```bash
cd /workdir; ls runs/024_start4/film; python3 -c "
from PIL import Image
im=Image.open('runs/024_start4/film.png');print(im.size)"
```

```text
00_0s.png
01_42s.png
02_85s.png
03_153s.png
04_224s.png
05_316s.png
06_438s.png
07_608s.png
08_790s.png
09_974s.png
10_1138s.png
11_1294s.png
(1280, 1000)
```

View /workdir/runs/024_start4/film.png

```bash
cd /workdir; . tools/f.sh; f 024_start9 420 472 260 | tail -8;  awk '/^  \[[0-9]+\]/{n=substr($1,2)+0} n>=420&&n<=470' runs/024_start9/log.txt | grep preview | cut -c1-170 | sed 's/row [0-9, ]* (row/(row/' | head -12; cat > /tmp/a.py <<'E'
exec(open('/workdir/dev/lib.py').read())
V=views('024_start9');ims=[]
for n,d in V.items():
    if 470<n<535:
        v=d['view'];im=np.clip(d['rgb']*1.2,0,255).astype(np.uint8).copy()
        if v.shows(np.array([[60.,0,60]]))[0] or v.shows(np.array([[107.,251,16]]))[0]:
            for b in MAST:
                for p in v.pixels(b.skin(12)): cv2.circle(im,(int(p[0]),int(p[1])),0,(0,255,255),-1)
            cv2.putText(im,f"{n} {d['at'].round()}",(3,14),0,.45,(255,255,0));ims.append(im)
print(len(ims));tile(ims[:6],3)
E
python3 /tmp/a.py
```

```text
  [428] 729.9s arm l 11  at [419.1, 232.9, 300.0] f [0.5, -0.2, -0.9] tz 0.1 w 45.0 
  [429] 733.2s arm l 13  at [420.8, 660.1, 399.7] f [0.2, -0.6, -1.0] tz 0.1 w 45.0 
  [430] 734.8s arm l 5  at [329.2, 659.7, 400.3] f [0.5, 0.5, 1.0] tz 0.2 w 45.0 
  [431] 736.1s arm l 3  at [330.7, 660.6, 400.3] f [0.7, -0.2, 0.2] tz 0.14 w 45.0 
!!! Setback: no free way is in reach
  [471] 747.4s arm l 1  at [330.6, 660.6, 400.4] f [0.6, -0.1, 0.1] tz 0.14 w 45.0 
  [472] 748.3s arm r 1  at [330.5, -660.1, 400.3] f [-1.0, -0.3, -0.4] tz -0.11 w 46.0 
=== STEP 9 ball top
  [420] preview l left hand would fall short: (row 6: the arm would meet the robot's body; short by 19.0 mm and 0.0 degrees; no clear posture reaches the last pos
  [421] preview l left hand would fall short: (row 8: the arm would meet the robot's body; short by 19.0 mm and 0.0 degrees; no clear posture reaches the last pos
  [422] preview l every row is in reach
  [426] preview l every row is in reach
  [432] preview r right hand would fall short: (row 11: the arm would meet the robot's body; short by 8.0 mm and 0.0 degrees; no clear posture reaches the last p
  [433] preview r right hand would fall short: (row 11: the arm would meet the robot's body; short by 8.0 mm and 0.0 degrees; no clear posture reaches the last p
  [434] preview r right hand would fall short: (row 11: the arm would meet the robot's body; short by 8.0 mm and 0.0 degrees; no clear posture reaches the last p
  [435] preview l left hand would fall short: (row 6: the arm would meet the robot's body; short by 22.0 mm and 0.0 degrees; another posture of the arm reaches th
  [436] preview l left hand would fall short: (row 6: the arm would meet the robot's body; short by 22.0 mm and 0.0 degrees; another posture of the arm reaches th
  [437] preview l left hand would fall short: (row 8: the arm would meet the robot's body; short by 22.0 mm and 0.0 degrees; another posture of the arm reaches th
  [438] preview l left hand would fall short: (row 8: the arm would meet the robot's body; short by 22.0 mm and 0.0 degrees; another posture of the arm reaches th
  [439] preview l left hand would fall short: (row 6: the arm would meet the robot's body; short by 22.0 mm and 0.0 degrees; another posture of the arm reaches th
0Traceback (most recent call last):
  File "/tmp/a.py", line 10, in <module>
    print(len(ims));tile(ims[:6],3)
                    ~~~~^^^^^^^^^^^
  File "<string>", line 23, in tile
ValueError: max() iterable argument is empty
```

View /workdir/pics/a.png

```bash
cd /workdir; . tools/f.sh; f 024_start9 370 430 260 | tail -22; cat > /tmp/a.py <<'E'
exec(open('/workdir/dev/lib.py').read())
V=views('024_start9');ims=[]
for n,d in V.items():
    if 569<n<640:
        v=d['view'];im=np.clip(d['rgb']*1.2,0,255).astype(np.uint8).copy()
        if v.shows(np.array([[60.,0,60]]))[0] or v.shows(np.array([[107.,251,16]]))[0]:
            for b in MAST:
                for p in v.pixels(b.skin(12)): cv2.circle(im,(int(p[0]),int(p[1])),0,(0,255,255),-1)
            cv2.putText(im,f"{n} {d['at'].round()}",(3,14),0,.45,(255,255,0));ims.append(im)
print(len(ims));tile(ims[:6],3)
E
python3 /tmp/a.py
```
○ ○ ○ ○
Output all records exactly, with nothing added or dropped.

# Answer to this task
```bash
cd /workdir; ls runs/024_start4/film; python3 -c "
from PIL import Image
im=Image.open('runs/024_start4/film.png');print(im.size)"
```

```text
00_0s.png
01_42s.png
02_85s.png
03_153s.png
04_224s.png
05_316s.png
06_438s.png
07_608s.png
08_790s.png
09_974s.png
10_1138s.png
11_1294s.png
(1280, 1000)
```

View /workdir/runs/024_start4/film.png

```bash
cd /workdir; . tools/f.sh; f 024_start9 420 472 260 | tail -8;  awk '/^  \[[0-9]+\]/{n=substr($1,2)+0} n>=420&&n<=470' runs/024_start9/log.txt | grep preview | cut -c1-170 | sed 's/row [0-9, ]* (row/(row/' | head -12; cat > /tmp/a.py <<'E'
exec(open('/workdir/dev/lib.py').read())
V=views('024_start9');ims=[]
for n,d in V.items():
    if 470<n<535:
        v=d['view'];im=np.clip(d['rgb']*1.2,0,255).astype(np.uint8).copy()
        if v.shows(np.array([[60.,0,60]]))[0] or v.shows(np.array([[107.,251,16]]))[0]:
            for b in MAST:
                for p in v.pixels(b.skin(12)): cv2.circle(im,(int(p[0]),int(p[1])),0,(0,255,255),-1)
            cv2.putText(im,f"{n} {d['at'].round()}",(3,14),0,.45,(255,255,0));ims.append(im)
print(len(ims));tile(ims[:6],3)
E
python3 /tmp/a.py
```

```text
  [428] 729.9s arm l 11  at [419.1, 232.9, 300.0] f [0.5, -0.2, -0.9] tz 0.1 w 45.0 
  [429] 733.2s arm l 13  at [420.8, 660.1, 399.7] f [0.2, -0.6, -1.0] tz 0.1 w 45.0 
  [430] 734.8s arm l 5  at [329.2, 659.7, 400.3] f [0.5, 0.5, 1.0] tz 0.2 w 45.0 
  [431] 736.1s arm l 3  at [330.7, 660.6, 400.3] f [0.7, -0.2, 0.2] tz 0.14 w 45.0 
!!! Setback: no free way is in reach
  [471] 747.4s arm l 1  at [330.6, 660.6, 400.4] f [0.6, -0.1, 0.1] tz 0.14 w 45.0 
  [472] 748.3s arm r 1  at [330.5, -660.1, 400.3] f [-1.0, -0.3, -0.4] tz -0.11 w 46.0 
=== STEP 9 ball top
  [420] preview l left hand would fall short: (row 6: the arm would meet the robot's body; short by 19.0 mm and 0.0 degrees; no clear posture reaches the last pos
  [421] preview l left hand would fall short: (row 8: the arm would meet the robot's body; short by 19.0 mm and 0.0 degrees; no clear posture reaches the last pos
  [422] preview l every row is in reach
  [426] preview l every row is in reach
  [432] preview r right hand would fall short: (row 11: the arm would meet the robot's body; short by 8.0 mm and 0.0 degrees; no clear posture reaches the last p
  [433] preview r right hand would fall short: (row 11: the arm would meet the robot's body; short by 8.0 mm and 0.0 degrees; no clear posture reaches the last p
  [434] preview r right hand would fall short: (row 11: the arm would meet the robot's body; short by 8.0 mm and 0.0 degrees; no clear posture reaches the last p
  [435] preview l left hand would fall short: (row 6: the arm would meet the robot's body; short by 22.0 mm and 0.0 degrees; another posture of the arm reaches th
  [436] preview l left hand would fall short: (row 6: the arm would meet the robot's body; short by 22.0 mm and 0.0 degrees; another posture of the arm reaches th
  [437] preview l left hand would fall short: (row 8: the arm would meet the robot's body; short by 22.0 mm and 0.0 degrees; another posture of the arm reaches th
  [438] preview l left hand would fall short: (row 8: the arm would meet the robot's body; short by 22.0 mm and 0.0 degrees; another posture of the arm reaches th
  [439] preview l left hand would fall short: (row 6: the arm would meet the robot's body; short by 22.0 mm and 0.0 degrees; another posture of the arm reaches th
0Traceback (most recent call last):
  File "/tmp/a.py", line 10, in <module>
    print(len(ims));tile(ims[:6],3)
                    ~~~~^^^^^^^^^^^
  File "<string>", line 23, in tile
ValueError: max() iterable argument is empty
```

View /workdir/pics/a.png

```bash
cd /workdir; . tools/f.sh; f 024_start9 370 430 260 | tail -22; cat > /tmp/a.py <<'E'
exec(open('/workdir/dev/lib.py').read())
V=views('024_start9');ims=[]
for n,d in V.items():
    if 569<n<640:
        v=d['view'];im=np.clip(d['rgb']*1.2,0,255).astype(np.uint8).copy()
        if v.shows(np.array([[60.,0,60]]))[0] or v.shows(np.array([[107.,251,16]]))[0]:
            for b in MAST:
                for p in v.pixels(b.skin(12)): cv2.circle(im,(int(p[0]),int(p[1])),0,(0,255,255),-1)
            cv2.putText(im,f"{n} {d['at'].round()}",(3,14),0,.45,(255,255,0));ims.append(im)
print(len(ims));tile(ims[:6],3)
E
python3 /tmp/a.py
```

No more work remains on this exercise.